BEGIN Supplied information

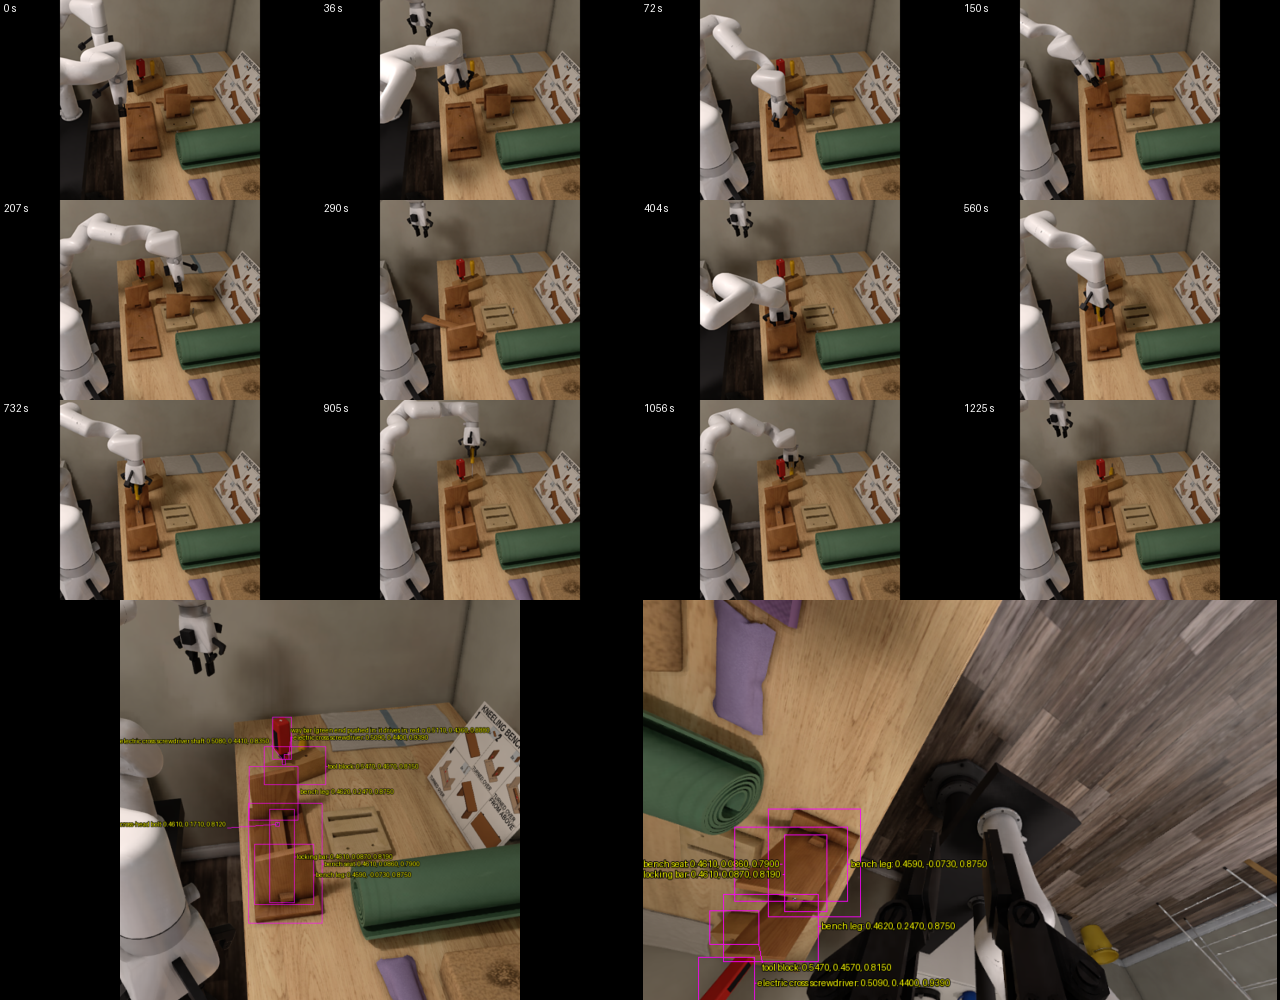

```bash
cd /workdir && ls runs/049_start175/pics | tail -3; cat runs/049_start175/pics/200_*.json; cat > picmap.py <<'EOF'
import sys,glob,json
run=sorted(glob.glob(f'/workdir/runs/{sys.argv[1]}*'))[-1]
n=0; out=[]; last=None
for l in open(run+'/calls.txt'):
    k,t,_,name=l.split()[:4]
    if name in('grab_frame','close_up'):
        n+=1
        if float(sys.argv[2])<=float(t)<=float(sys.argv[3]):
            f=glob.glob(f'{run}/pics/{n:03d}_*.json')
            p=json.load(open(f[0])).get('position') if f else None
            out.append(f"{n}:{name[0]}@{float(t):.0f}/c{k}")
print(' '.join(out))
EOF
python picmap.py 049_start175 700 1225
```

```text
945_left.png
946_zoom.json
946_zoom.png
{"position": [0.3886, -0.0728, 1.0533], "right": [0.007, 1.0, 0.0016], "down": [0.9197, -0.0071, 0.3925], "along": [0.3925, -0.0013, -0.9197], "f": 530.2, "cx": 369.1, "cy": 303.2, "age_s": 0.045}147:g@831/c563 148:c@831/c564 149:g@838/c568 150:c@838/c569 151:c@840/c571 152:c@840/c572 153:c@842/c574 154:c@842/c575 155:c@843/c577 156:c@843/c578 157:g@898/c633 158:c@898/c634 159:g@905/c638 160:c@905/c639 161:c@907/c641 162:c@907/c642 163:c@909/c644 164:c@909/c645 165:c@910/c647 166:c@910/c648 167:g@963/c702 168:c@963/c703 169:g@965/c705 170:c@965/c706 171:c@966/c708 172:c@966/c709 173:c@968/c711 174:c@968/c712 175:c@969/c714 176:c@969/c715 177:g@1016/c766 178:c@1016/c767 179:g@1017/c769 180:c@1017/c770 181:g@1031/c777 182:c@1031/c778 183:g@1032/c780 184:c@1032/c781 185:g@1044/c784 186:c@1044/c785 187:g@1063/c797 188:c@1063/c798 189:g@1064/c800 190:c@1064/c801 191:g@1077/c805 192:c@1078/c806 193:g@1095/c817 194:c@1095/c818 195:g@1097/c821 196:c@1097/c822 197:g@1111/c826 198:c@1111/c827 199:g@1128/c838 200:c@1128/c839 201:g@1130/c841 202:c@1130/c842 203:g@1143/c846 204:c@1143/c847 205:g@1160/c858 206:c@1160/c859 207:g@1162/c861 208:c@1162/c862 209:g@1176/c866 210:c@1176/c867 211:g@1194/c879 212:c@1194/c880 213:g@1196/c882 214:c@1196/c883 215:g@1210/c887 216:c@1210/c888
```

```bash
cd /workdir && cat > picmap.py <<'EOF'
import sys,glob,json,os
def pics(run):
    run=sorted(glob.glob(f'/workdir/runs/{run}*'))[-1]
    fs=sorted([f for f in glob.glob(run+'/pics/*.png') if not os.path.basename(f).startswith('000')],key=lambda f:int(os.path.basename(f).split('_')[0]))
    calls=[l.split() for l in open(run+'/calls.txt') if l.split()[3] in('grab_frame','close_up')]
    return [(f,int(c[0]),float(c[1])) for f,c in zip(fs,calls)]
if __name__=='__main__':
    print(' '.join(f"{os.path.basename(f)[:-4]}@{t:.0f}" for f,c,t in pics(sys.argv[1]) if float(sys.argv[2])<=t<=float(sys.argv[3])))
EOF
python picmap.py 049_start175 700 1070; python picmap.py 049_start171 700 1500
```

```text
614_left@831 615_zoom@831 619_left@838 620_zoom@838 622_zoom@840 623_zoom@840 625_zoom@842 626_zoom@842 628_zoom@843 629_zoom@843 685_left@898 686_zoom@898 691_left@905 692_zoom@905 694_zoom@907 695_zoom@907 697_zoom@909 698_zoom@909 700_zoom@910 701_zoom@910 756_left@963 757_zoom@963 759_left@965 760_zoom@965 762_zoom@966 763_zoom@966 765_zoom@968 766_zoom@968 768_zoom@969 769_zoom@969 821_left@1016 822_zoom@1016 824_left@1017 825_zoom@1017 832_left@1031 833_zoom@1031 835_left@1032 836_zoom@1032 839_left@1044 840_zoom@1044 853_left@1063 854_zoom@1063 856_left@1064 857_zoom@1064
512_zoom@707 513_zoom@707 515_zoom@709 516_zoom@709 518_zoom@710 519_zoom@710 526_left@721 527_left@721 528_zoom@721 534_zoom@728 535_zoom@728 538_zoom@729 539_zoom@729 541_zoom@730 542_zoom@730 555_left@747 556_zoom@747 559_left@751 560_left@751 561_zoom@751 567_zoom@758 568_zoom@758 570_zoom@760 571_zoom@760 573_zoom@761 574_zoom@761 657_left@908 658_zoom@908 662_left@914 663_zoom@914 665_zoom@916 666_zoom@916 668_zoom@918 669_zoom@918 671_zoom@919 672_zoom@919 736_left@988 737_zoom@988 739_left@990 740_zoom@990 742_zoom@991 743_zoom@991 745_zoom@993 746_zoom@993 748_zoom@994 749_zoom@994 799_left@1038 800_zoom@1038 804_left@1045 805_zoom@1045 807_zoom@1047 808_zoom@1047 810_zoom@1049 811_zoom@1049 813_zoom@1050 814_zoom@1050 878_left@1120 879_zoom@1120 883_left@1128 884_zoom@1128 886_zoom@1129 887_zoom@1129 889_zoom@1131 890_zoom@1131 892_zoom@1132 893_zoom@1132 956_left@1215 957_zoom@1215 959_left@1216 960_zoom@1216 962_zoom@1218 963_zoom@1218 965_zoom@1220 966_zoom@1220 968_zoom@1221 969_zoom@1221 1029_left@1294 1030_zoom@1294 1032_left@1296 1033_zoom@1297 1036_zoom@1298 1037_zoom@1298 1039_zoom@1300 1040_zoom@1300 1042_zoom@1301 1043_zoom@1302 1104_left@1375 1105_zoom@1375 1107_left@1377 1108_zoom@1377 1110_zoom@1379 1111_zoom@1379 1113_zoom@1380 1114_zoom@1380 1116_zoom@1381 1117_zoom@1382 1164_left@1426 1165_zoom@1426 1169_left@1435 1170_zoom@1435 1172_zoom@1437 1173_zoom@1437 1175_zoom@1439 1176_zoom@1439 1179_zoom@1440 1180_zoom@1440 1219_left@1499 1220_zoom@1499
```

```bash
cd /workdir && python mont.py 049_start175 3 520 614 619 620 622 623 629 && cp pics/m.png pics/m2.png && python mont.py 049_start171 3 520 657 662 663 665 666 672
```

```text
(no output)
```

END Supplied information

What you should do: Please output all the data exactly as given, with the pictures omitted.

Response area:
```bash
cd /workdir && ls runs/049_start175/pics | tail -3; cat runs/049_start175/pics/200_*.json; cat > picmap.py <<'EOF'
import sys,glob,json
run=sorted(glob.glob(f'/workdir/runs/{sys.argv[1]}*'))[-1]
n=0; out=[]; last=None
for l in open(run+'/calls.txt'):
    k,t,_,name=l.split()[:4]
    if name in('grab_frame','close_up'):
        n+=1
        if float(sys.argv[2])<=float(t)<=float(sys.argv[3]):
            f=glob.glob(f'{run}/pics/{n:03d}_*.json')
            p=json.load(open(f[0])).get('position') if f else None
            out.append(f"{n}:{name[0]}@{float(t):.0f}/c{k}")
print(' '.join(out))
EOF
python picmap.py 049_start175 700 1225
```

```text
945_left.png
946_zoom.json
946_zoom.png
{"position": [0.3886, -0.0728, 1.0533], "right": [0.007, 1.0, 0.0016], "down": [0.9197, -0.0071, 0.3925], "along": [0.3925, -0.0013, -0.9197], "f": 530.2, "cx": 369.1, "cy": 303.2, "age_s": 0.045}147:g@831/c563 148:c@831/c564 149:g@838/c568 150:c@838/c569 151:c@840/c571 152:c@840/c572 153:c@842/c574 154:c@842/c575 155:c@843/c577 156:c@843/c578 157:g@898/c633 158:c@898/c634 159:g@905/c638 160:c@905/c639 161:c@907/c641 162:c@907/c642 163:c@909/c644 164:c@909/c645 165:c@910/c647 166:c@910/c648 167:g@963/c702 168:c@963/c703 169:g@965/c705 170:c@965/c706 171:c@966/c708 172:c@966/c709 173:c@968/c711 174:c@968/c712 175:c@969/c714 176:c@969/c715 177:g@1016/c766 178:c@1016/c767 179:g@1017/c769 180:c@1017/c770 181:g@1031/c777 182:c@1031/c778 183:g@1032/c780 184:c@1032/c781 185:g@1044/c784 186:c@1044/c785 187:g@1063/c797 188:c@1063/c798 189:g@1064/c800 190:c@1064/c801 191:g@1077/c805 192:c@1078/c806 193:g@1095/c817 194:c@1095/c818 195:g@1097/c821 196:c@1097/c822 197:g@1111/c826 198:c@1111/c827 199:g@1128/c838 200:c@1128/c839 201:g@1130/c841 202:c@1130/c842 203:g@1143/c846 204:c@1143/c847 205:g@1160/c858 206:c@1160/c859 207:g@1162/c861 208:c@1162/c862 209:g@1176/c866 210:c@1176/c867 211:g@1194/c879 212:c@1194/c880 213:g@1196/c882 214:c@1196/c883 215:g@1210/c887 216:c@1210/c888
```

```bash
cd /workdir && cat > picmap.py <<'EOF'
import sys,glob,json,os
def pics(run):
    run=sorted(glob.glob(f'/workdir/runs/{run}*'))[-1]
    fs=sorted([f for f in glob.glob(run+'/pics/*.png') if not os.path.basename(f).startswith('000')],key=lambda f:int(os.path.basename(f).split('_')[0]))
    calls=[l.split() for l in open(run+'/calls.txt') if l.split()[3] in('grab_frame','close_up')]
    return [(f,int(c[0]),float(c[1])) for f,c in zip(fs,calls)]
if __name__=='__main__':
    print(' '.join(f"{os.path.basename(f)[:-4]}@{t:.0f}" for f,c,t in pics(sys.argv[1]) if float(sys.argv[2])<=t<=float(sys.argv[3])))
EOF
python picmap.py 049_start175 700 1070; python picmap.py 049_start171 700 1500
```

```text
614_left@831 615_zoom@831 619_left@838 620_zoom@838 622_zoom@840 623_zoom@840 625_zoom@842 626_zoom@842 628_zoom@843 629_zoom@843 685_left@898 686_zoom@898 691_left@905 692_zoom@905 694_zoom@907 695_zoom@907 697_zoom@909 698_zoom@909 700_zoom@910 701_zoom@910 756_left@963 757_zoom@963 759_left@965 760_zoom@965 762_zoom@966 763_zoom@966 765_zoom@968 766_zoom@968 768_zoom@969 769_zoom@969 821_left@1016 822_zoom@1016 824_left@1017 825_zoom@1017 832_left@1031 833_zoom@1031 835_left@1032 836_zoom@1032 839_left@1044 840_zoom@1044 853_left@1063 854_zoom@1063 856_left@1064 857_zoom@1064
512_zoom@707 513_zoom@707 515_zoom@709 516_zoom@709 518_zoom@710 519_zoom@710 526_left@721 527_left@721 528_zoom@721 534_zoom@728 535_zoom@728 538_zoom@729 539_zoom@729 541_zoom@730 542_zoom@730 555_left@747 556_zoom@747 559_left@751 560_left@751 561_zoom@751 567_zoom@758 568_zoom@758 570_zoom@760 571_zoom@760 573_zoom@761 574_zoom@761 657_left@908 658_zoom@908 662_left@914 663_zoom@914 665_zoom@916 666_zoom@916 668_zoom@918 669_zoom@918 671_zoom@919 672_zoom@919 736_left@988 737_zoom@988 739_left@990 740_zoom@990 742_zoom@991 743_zoom@991 745_zoom@993 746_zoom@993 748_zoom@994 749_zoom@994 799_left@1038 800_zoom@1038 804_left@1045 805_zoom@1045 807_zoom@1047 808_zoom@1047 810_zoom@1049 811_zoom@1049 813_zoom@1050 814_zoom@1050 878_left@1120 879_zoom@1120 883_left@1128 884_zoom@1128 886_zoom@1129 887_zoom@1129 889_zoom@1131 890_zoom@1131 892_zoom@1132 893_zoom@1132 956_left@1215 957_zoom@1215 959_left@1216 960_zoom@1216 962_zoom@1218 963_zoom@1218 965_zoom@1220 966_zoom@1220 968_zoom@1221 969_zoom@1221 1029_left@1294 1030_zoom@1294 1032_left@1296 1033_zoom@1297 1036_zoom@1298 1037_zoom@1298 1039_zoom@1300 1040_zoom@1300 1042_zoom@1301 1043_zoom@1302 1104_left@1375 1105_zoom@1375 1107_left@1377 1108_zoom@1377 1110_zoom@1379 1111_zoom@1379 1113_zoom@1380 1114_zoom@1380 1116_zoom@1381 1117_zoom@1382 1164_left@1426 1165_zoom@1426 1169_left@1435 1170_zoom@1435 1172_zoom@1437 1173_zoom@1437 1175_zoom@1439 1176_zoom@1439 1179_zoom@1440 1180_zoom@1440 1219_left@1499 1220_zoom@1499
```

```bash
cd /workdir && python mont.py 049_start175 3 520 614 619 620 622 623 629 && cp pics/m.png pics/m2.png && python mont.py 049_start171 3 520 657 662 663 665 666 672
```

```text
(no output)
```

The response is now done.